Do you (really) unlock the value from your Big Data?

Last Wednesday I was trying to look for a specific slide in one of the many PowerPoint presentations I have on my laptop, and kept stumbling across new presentations that I had completely forgotten I had there…well, there are tactics that I developed in the past years on how to organize my documents better, however I still from time to time get lost and frustrated when I can’t find what I am looking for, although I’m sure I have it there… somewhere...

If it’s any consolation, none of us can really handle the data assets that we collect, edit and create on our personal laptops, so imagine how troublesome this is for a large Enterprise.

We find that enterprises have several ‘blind spots’ - not knowing what they should already know - because they don’t know what they have. They have the data; they just can’t easily get to it. This is the main pain point with unlocking value from Big Data.

In my mind, the situation that organizations are facing today with having access to multiple sources and touch-points of data will just go and worsen over time. As the offering of data platforms out there is very wide and probably will expand even further, the need for analytical models to gain insights from these data platforms will also increase.
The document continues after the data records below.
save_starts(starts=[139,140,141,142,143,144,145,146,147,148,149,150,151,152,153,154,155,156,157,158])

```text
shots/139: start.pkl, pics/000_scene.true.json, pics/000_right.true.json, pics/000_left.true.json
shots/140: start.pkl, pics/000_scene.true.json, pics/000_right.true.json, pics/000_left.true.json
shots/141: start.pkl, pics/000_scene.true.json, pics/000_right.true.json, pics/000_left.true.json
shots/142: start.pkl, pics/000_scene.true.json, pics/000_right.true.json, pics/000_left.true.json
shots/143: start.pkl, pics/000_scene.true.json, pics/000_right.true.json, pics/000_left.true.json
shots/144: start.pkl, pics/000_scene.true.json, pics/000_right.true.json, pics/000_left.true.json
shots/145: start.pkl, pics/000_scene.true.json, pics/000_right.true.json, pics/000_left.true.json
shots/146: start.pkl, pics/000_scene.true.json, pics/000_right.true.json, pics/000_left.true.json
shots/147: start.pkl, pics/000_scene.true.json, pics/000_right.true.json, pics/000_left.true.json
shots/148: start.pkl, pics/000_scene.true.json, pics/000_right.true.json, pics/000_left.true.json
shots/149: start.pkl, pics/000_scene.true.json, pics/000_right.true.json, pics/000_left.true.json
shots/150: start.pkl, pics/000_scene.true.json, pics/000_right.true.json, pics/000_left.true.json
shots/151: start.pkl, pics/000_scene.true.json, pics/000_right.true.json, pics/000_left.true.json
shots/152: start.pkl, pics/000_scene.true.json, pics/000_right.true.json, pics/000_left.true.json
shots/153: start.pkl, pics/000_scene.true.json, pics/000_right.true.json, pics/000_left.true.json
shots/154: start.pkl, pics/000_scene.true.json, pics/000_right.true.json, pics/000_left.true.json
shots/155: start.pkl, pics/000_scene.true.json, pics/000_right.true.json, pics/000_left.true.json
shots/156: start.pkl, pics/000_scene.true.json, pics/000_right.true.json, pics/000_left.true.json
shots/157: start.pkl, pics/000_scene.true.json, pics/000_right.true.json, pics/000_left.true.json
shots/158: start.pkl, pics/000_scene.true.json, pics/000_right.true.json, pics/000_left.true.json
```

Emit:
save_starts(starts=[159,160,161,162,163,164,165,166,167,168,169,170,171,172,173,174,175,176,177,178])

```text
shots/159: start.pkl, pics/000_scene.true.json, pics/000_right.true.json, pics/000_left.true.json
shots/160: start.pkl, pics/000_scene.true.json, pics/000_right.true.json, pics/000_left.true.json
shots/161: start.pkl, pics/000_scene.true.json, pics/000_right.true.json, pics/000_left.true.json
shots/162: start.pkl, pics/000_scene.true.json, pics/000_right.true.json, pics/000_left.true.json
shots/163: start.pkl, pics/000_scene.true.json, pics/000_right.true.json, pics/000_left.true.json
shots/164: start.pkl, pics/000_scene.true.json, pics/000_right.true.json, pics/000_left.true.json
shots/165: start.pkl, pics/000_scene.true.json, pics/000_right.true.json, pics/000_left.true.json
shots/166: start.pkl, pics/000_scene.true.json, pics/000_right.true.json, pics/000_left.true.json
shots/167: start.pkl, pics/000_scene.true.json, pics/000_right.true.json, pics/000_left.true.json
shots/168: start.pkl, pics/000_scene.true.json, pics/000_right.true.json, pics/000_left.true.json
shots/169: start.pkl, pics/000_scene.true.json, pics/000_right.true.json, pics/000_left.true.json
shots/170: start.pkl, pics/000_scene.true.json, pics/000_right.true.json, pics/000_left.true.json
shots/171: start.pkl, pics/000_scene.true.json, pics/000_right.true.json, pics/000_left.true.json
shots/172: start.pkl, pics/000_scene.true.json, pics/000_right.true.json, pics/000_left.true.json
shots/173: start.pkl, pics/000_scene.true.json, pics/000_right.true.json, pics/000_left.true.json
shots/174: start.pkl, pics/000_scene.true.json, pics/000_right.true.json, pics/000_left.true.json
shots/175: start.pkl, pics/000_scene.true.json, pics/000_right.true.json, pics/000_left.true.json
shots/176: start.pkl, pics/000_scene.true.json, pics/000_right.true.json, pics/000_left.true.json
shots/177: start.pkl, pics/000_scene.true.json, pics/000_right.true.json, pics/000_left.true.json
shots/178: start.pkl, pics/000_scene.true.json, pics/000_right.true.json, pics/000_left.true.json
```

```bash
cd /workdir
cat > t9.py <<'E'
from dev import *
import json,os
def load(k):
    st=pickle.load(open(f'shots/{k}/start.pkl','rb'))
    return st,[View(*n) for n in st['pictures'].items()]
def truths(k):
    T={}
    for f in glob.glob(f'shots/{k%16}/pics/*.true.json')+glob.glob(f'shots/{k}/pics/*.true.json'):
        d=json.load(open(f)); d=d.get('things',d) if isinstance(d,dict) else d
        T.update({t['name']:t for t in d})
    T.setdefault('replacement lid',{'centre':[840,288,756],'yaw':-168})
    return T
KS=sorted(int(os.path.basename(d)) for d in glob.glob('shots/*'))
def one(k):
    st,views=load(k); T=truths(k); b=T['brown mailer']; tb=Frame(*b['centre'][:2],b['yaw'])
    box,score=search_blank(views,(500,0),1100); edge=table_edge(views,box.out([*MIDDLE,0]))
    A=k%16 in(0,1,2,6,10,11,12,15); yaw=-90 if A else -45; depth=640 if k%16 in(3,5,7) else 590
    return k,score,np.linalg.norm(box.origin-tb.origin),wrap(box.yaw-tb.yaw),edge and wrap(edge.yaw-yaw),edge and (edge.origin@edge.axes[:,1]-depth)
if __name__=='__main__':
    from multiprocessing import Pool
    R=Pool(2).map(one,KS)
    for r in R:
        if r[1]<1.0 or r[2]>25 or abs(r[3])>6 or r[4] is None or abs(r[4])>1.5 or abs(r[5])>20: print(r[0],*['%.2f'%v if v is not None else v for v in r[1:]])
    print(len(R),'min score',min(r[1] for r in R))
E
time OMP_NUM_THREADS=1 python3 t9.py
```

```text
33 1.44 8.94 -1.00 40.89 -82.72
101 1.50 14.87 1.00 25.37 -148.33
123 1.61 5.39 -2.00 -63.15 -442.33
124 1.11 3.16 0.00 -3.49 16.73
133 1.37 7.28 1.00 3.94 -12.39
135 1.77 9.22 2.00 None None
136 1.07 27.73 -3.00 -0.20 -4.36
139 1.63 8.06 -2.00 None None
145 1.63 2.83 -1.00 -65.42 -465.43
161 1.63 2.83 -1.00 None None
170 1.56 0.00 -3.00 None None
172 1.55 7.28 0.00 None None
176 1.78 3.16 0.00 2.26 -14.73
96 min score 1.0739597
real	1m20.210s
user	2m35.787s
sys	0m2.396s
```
Yet, is having a Big Data platform enough to unlock the hidden value of information?

Who can ask the right question?

There is another dimension of complexity that organizations are bound to encounter, even after they manage to connect all their data into a central location and extract insight from it.   The next stage will be “tell me something I didn’t know I should look for, and that I can actually do something about…”; or in other words, the rising challenge will be about “who can ask the right question?”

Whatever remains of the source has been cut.